I just think that I'm trying to open myself up enough to see what's inside me, clearly. To discover something I didn't know I wanted to say. And that's just what I'm full of. [Laughs] I'm just full of country songs and folk songs.
It's what I've listened to the most in my life, or something. I'm not tired of them, either. It's like finding stones on the beach or something. They all have a certain value, if you're into looking at them, you know? That's how I feel.
It's a much less judging state of mind — just pretty thrilled at the idea that, to keep with the analogy, that maybe I'm going to find a really good, flat stone to toss out on the lake.

*Wilco. Photo: Anton Coene*
Stepping away from your songwriting a little bit, can you talk about your bandmates' MVP moments on Cruel Country? I think of Glenn on "Tonight's the Day"; I can't imagine any other drum part on the song than the one he played.
Oh, yeah. That, and I think Pat really has a lot of breakout moments on this record, where he gets to play more guitar than I think he's ever played on a Wilco record. It just colors the whole record in a really beautiful way.
It's like a tapestry, or something — the way he and Nels started figuring out how to interact with each other. It's like an audible commune, you know? [Chuckles]
The band as a whole is really visible on this record, or really audible — partially, or mostly, because of the nature of recording it all in the same room, at the same time. We've made a lot of records in a lot of different ways, but it's been a while since we've done that.
We've played a lot of music together since the last time we did it, and that's what I hear when I hear this record.
People think of musicians and bands as being these static things — they got to a certain point where they were good enough to be heard and put out records. The way I look at it, almost all the bands and musicians I'm interested in and care about feel like they never quite got there — and they continue to grow, and continue to aspire to find out more of what it is they're capable of.
It's along the same lines as the songwriting concepts I was discussing. It's really, really gratifying to feel like you got a little bit better at something. And as a band, it's really gratifying to feel like we made something that we very, very profoundly, deeply know we couldn't have made five years ago, without all the miles that we've traveled together in between.

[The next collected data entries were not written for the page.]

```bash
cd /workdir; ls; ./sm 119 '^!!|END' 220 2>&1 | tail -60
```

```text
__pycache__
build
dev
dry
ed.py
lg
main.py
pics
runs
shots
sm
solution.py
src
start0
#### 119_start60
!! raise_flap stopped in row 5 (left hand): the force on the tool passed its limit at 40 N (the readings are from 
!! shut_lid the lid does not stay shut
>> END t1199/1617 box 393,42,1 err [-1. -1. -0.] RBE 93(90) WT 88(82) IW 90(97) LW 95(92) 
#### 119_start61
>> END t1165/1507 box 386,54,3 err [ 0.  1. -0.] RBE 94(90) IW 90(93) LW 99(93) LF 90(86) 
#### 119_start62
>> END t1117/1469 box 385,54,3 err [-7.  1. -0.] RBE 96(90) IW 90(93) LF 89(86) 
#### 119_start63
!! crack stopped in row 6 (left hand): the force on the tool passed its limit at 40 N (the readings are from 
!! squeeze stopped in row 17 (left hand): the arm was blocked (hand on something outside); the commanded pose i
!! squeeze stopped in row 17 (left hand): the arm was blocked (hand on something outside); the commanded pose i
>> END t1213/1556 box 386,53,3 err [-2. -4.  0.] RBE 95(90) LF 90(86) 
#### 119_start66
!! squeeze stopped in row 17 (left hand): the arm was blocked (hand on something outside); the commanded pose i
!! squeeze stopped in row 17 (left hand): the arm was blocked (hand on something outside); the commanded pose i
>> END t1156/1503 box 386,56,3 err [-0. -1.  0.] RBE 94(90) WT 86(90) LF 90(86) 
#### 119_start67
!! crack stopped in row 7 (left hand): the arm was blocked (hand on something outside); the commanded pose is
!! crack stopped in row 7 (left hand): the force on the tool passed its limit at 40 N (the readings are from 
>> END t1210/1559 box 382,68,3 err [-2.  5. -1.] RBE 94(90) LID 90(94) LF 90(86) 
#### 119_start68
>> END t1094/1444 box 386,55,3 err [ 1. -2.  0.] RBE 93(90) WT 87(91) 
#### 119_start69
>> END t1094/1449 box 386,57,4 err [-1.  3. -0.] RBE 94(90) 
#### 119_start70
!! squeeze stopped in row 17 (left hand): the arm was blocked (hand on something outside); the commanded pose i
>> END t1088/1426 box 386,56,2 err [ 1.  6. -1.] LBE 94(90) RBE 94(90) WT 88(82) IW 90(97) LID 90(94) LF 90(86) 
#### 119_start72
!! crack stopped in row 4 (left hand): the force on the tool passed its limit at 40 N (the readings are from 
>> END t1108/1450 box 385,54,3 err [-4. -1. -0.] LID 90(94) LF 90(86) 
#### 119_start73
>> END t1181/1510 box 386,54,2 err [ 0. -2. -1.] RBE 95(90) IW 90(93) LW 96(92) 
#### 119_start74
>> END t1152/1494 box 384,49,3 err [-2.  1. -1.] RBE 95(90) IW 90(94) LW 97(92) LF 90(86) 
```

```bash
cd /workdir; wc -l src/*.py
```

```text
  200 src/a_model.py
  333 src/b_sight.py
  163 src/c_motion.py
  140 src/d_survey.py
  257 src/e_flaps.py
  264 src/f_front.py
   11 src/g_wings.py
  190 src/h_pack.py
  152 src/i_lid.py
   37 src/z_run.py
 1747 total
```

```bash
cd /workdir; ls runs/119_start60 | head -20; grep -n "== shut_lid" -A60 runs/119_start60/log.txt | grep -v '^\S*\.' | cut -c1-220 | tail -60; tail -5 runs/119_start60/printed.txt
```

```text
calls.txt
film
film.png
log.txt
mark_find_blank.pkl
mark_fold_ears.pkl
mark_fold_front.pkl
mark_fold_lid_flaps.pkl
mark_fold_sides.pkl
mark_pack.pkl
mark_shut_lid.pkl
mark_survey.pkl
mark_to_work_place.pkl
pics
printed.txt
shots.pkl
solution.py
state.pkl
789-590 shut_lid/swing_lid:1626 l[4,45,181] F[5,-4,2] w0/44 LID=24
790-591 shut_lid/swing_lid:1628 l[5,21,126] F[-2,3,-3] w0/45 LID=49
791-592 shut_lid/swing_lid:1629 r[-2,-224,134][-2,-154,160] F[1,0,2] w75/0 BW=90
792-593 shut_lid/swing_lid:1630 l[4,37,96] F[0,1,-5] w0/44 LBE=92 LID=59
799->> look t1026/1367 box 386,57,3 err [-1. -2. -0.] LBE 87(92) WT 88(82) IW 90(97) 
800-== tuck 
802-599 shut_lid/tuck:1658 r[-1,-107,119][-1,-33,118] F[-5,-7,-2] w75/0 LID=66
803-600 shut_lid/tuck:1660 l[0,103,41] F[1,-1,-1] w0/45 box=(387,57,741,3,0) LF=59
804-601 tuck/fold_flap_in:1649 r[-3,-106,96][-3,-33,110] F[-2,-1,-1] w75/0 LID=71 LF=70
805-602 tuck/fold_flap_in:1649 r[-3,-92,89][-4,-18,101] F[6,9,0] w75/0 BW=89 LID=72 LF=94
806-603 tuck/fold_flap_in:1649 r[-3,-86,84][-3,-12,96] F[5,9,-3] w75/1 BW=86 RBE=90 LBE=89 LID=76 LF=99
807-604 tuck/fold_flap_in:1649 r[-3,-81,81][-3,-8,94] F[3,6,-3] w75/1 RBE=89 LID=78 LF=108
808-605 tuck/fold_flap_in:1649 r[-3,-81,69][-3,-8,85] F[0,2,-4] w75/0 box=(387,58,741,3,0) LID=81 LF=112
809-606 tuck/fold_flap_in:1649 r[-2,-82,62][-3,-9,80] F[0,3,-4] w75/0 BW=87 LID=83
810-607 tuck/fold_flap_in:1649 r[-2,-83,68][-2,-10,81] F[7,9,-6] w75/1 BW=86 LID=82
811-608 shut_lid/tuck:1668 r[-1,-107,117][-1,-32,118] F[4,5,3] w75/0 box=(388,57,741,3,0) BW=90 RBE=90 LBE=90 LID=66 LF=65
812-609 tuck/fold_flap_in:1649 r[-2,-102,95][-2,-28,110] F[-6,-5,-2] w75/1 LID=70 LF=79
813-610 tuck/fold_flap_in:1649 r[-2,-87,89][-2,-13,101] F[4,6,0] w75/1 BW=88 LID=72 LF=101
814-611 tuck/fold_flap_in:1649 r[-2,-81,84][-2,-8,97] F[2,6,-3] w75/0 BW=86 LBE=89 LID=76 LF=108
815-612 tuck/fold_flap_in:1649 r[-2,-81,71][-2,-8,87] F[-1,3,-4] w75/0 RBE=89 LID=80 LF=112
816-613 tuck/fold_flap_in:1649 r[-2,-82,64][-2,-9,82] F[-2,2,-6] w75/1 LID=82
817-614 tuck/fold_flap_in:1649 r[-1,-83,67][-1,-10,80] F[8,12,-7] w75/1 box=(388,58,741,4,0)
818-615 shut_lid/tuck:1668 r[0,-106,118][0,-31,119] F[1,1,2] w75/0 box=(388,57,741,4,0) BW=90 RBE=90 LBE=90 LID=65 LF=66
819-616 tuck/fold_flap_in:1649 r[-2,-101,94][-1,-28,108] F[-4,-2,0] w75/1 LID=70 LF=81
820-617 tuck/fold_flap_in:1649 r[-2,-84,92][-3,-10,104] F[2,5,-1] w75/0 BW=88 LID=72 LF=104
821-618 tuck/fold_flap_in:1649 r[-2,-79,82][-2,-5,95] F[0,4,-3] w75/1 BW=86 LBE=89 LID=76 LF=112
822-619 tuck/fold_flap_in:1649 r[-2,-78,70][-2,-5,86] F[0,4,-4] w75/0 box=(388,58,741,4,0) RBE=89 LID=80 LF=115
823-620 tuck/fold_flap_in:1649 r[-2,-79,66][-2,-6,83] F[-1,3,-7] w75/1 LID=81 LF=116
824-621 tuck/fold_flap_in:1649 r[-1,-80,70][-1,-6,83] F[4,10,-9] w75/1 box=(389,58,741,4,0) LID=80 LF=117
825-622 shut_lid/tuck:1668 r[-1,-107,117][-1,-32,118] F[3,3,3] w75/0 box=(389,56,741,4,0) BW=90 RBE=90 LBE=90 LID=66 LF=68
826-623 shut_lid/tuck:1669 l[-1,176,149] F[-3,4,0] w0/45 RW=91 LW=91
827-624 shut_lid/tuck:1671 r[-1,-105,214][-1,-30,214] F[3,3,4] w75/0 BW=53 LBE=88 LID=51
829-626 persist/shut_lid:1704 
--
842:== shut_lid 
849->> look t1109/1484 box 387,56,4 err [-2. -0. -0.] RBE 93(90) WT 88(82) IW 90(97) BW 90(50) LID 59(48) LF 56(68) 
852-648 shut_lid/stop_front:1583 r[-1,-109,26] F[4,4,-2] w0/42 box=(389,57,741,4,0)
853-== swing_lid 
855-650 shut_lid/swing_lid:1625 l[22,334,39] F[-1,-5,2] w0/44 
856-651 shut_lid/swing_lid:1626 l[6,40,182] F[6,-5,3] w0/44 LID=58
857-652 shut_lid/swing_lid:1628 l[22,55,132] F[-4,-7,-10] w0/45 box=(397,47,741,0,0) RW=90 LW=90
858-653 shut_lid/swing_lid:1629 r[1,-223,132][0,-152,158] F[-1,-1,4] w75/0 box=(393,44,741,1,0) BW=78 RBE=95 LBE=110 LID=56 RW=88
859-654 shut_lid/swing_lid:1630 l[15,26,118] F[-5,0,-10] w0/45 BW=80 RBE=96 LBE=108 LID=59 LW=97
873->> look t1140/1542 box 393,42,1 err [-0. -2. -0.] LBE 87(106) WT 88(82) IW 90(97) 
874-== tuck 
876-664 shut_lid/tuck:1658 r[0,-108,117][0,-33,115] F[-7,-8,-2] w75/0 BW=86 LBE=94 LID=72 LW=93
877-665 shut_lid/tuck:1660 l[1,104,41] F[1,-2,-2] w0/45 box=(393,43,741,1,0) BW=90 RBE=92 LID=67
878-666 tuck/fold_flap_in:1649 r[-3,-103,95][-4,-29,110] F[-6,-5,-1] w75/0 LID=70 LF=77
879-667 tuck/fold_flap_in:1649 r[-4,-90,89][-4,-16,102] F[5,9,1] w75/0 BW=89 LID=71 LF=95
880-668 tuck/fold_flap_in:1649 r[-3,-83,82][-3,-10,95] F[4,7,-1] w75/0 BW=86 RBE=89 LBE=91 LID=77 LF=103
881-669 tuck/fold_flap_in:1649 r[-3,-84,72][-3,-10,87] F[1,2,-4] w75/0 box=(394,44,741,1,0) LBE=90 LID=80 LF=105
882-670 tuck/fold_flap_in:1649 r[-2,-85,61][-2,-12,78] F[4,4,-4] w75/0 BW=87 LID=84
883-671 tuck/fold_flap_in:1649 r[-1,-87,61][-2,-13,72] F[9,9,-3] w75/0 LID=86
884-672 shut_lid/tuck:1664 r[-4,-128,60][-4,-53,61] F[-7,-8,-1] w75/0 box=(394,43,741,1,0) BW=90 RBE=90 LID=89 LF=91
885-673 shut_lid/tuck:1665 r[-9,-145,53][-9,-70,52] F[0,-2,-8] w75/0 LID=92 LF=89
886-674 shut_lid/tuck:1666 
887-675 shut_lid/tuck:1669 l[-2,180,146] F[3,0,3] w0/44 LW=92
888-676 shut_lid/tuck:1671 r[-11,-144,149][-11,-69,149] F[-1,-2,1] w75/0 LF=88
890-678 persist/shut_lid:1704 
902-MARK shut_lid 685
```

What can you reveal about the eventual follow-up to Cruel Country?
I don't know if the style of recording is going to change that much, but the types of songs — it's a collection of songs that really wouldn't fit into the Cruel Country landscape.
Maybe they would! They'll definitely fit in live. But it's going to be more like somebody dropped a weird shape into the desert, or something.
It's the furthest-out, striving kind of material for the band — striving for a new shape, striving for something that's exciting to us, that we don't feel like we've heard before. Definitely, something we don't think we heard ourselves play before.